EUは昨年12月に示した移行期間に関する交渉指針の中で、英国は移行期間中、EUの関税同盟および単一市場に参加し続けるのと引き換えに、「ヒト・モノ・カネ・サービス」の4つの移動の自由を受け入れるべきと明言。またこの間、英国はEUの法規制を順守し、予算拠出金も支払う義務がある一方、EUの意思決定には参加できないとの考えを示した。
これに対し英国側は、英国が新EU法に反対する権利を与えられるべきとしているほか、移行期間中に入国したEU移民に従来のEU移民と同じ権利を与えることには反対する意向を示している。EUと英国はこの移行期間について合意した上で、ブレグジット後の新たな通商関係の交渉に入る予定だ。

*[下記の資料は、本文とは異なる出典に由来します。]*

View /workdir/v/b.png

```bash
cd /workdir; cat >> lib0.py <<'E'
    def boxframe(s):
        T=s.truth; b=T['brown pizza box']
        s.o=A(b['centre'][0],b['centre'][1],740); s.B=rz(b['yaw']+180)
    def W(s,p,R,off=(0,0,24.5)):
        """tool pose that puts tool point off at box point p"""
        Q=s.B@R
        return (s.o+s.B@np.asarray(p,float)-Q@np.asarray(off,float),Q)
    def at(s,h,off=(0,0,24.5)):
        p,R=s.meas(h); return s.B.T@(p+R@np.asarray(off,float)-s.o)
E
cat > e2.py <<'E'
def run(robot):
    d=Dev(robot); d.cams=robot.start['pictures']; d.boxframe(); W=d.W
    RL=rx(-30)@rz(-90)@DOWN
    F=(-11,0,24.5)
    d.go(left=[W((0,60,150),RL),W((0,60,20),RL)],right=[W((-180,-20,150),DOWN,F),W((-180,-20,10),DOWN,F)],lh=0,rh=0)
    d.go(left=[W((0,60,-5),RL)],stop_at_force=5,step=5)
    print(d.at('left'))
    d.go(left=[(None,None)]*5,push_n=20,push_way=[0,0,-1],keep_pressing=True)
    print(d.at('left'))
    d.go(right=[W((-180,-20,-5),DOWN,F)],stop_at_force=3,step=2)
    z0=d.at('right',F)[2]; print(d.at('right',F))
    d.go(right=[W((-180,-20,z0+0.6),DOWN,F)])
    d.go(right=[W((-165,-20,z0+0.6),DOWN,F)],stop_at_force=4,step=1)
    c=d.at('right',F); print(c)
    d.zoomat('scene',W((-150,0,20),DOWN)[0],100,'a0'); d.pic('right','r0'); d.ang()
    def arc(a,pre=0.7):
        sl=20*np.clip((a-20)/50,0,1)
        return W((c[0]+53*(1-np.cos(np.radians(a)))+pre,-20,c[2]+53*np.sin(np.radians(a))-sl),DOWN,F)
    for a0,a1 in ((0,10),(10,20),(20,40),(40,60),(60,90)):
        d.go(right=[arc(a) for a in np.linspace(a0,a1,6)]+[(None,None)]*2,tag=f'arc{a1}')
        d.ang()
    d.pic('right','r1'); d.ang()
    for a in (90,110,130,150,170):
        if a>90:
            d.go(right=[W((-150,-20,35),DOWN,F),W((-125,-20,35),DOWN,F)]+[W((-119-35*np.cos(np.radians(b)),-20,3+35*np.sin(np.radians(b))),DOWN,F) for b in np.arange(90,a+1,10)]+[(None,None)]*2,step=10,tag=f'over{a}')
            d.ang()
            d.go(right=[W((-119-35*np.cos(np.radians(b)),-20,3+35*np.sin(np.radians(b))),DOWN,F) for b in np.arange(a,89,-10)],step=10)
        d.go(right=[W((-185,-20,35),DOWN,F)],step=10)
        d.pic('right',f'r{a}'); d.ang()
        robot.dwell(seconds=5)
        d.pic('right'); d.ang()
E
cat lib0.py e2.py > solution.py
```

一方、首相広報官はこの日、メイ首相が離脱後に既存のEU関税同盟にとどまるつもりも、EUと新たに何らかの関税同盟を結ぶつもりもないことを明らかにした。産業界は関税や通関手続きを避けるため、EUとの関税同盟にとどまることを望んでいるが、保守党内のEU離脱派は、関税同盟を結べば第3国からの輸入品に対する関税率をEUと統一する必要があり、EU以外の国と自由な貿易協定を結べなくなるとして強く反発している。[EU規制]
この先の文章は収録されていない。